In the matter of real consent, in trust between two hearts or promises and confidences, how many of us, even Theosophists, uphold them when there are "fall-outs" and breaches of friendship. We dare not spread our word-treasures too widely. One has many acquaintances, perhaps, but few friends. Even with our friends we have to be alert to the shades of feeling, so that our words give our true meaning. Emerson urged us to Be, not seem. (in Spiritual Laws: Essays: 1st series)

Let us take our bloated nothingness out of the path of the divine circuits ... real action is in silent moments. The epochs of our life are not in the visible facts of our choice of a calling, our marriage, our acquisition of an office, and the like, but in a silent thought by the wayside as we walk; in a thought which revises our entire manner of life and says -- "Thus hast thou done, but it were better thus ...

I desire not to disgrace the soul. The fact that I am here certainly shows me that the soul had need of an organ here. Shall I not assume the post?

A fisherman knows on which bank of a river to cast his line.

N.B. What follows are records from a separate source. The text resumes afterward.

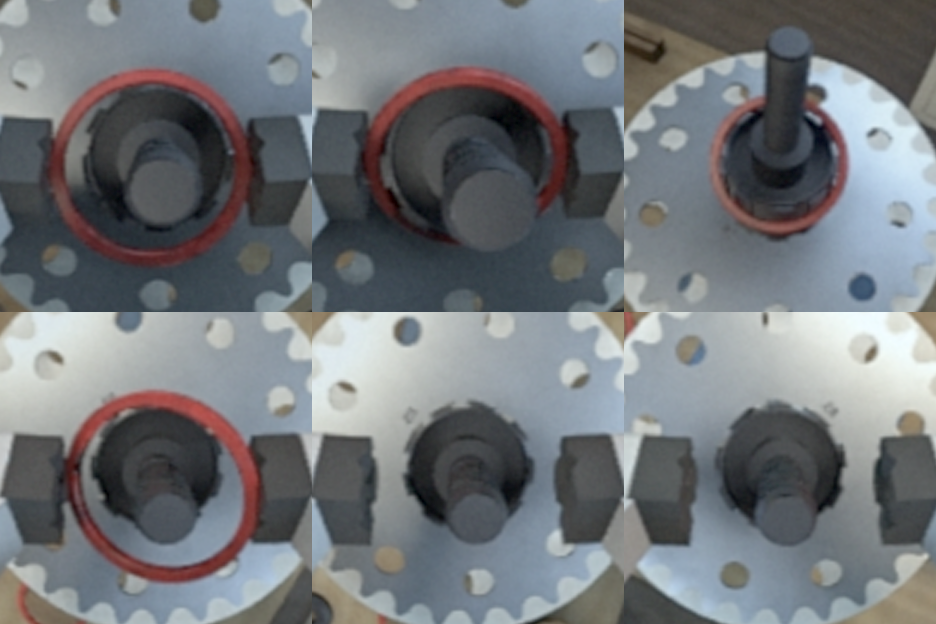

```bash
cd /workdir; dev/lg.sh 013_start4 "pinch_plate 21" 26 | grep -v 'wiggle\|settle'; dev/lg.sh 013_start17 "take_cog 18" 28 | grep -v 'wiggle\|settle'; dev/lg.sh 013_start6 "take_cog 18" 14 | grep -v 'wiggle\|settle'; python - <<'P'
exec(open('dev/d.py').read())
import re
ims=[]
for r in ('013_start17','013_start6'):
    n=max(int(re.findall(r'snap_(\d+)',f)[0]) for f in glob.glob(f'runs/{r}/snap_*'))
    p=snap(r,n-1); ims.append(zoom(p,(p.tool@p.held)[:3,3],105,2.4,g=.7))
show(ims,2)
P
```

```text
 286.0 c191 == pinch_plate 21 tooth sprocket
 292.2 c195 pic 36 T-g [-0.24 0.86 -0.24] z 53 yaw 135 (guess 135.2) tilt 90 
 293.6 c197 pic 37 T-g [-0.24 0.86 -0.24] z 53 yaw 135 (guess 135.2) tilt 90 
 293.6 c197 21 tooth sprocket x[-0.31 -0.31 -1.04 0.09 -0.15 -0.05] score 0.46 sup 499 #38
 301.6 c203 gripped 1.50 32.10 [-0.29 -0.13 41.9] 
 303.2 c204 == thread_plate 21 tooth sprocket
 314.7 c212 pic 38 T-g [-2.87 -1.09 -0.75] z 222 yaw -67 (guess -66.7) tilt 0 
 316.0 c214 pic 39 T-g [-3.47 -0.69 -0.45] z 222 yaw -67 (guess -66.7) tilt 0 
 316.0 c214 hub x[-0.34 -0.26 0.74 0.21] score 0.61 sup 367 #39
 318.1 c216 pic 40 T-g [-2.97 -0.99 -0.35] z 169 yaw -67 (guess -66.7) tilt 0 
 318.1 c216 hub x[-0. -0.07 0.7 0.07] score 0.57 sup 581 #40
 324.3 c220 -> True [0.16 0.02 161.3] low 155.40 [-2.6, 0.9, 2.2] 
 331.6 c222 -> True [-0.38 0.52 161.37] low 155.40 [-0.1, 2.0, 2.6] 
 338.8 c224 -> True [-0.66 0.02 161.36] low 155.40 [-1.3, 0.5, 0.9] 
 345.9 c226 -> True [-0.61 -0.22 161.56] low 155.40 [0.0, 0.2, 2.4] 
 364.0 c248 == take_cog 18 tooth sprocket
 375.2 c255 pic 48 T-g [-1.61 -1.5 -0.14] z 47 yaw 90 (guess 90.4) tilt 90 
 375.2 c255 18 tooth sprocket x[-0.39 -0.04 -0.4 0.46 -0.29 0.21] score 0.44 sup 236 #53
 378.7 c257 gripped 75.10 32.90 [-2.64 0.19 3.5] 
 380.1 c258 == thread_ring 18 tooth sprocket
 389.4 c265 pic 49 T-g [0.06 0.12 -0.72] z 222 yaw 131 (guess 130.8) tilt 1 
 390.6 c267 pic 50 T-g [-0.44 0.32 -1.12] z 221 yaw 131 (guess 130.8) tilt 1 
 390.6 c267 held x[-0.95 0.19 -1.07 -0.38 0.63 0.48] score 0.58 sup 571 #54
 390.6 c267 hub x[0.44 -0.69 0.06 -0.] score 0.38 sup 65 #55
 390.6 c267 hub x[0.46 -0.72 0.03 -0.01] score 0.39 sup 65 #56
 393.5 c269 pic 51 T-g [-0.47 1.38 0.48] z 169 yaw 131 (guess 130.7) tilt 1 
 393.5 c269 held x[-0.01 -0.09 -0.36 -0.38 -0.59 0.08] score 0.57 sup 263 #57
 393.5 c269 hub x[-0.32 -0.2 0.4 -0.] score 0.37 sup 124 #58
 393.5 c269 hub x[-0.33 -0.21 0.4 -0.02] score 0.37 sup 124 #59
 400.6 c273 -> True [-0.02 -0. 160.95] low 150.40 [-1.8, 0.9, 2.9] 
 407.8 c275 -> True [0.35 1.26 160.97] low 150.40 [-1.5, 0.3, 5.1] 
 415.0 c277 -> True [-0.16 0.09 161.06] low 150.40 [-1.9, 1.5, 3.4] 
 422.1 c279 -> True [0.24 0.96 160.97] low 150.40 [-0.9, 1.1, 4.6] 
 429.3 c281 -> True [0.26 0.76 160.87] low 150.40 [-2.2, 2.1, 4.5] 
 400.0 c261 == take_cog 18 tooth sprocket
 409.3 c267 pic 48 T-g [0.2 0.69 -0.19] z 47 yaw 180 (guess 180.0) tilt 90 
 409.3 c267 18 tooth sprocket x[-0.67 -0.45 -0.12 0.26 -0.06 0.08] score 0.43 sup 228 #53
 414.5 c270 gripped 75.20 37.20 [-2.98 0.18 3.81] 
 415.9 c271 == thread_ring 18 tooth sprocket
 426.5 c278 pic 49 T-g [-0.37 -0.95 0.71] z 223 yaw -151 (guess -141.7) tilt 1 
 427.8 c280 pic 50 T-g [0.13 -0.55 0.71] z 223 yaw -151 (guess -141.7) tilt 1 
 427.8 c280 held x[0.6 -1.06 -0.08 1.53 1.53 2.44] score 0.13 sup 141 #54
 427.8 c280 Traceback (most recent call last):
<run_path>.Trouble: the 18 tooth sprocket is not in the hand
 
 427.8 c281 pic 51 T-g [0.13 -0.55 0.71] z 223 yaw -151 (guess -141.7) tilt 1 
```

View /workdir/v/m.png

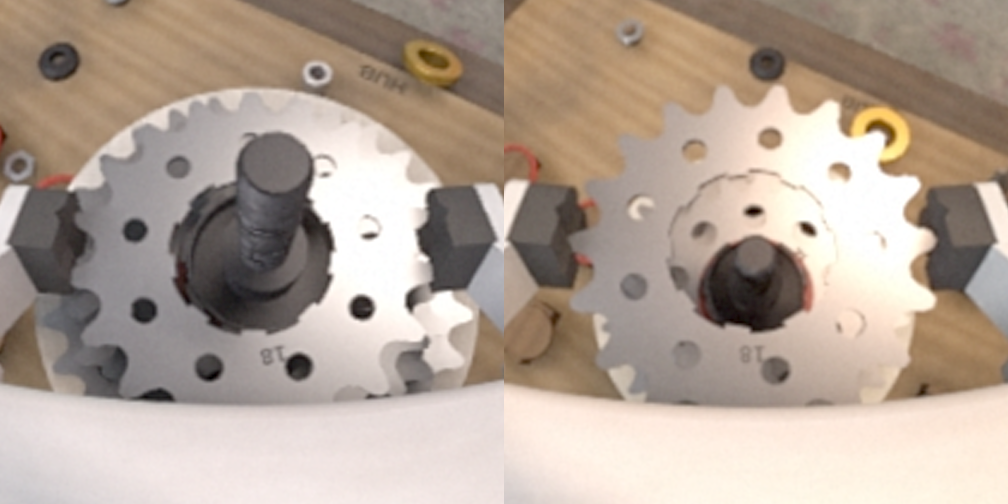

When you really want a trout you don't let him see your shadow. In an age when the personality is rife, while the ego "mute and torpid sits," we are rightly worried about being misunderstood. The prisoner within has first to be understood by ourselves, because that being understands. If freed, its gentle ways would soften the hardest hearts, casting and fearing no judgments. Personalities are so numerous, so various, that we fragment ourselves by tuning in to public opinions and not holding to guiding principles in our speech.

Wasted words are often spun out in our attempt to maintain the hum of mutual consent in which society rests its security.

Besides the waste of words, the restraint of words in self-defense is an even more difficult discipline. At times those we felt we could trust have cast aspersions on our very motives. In these often heart-rending predicaments we catch ourselves upholding rigorous measures of thought which we might not have followed through into daily practice. Certainly we cannot enforce them on others when we see how we must work to bring them into fruition ourselves. If we sense the desperation of a one life goal, we may develop genuine forbearance with our neighbor's competitiveness, which drives him to now and then thwart us in our pursuits. Sincerely believing he has only one life to accomplish things in, what else can he do but pursue his desires hastily toward their accomplishment.

The chaparral on hillsides in late winter withholds its budding branches to the colder winds, even though tempted by warming currents of coming spring. Nature waits, instead of bounding with irregular spurts of energy, until everything unfolds harmoniously. In terms of human spring times it may take centuries for the heart-light to penetrate the crusty human brain. Only by tending our own thought-cultivation can we reap HPB's promise that one day "this garden of the Gods, called humanity, will blossom as a rose."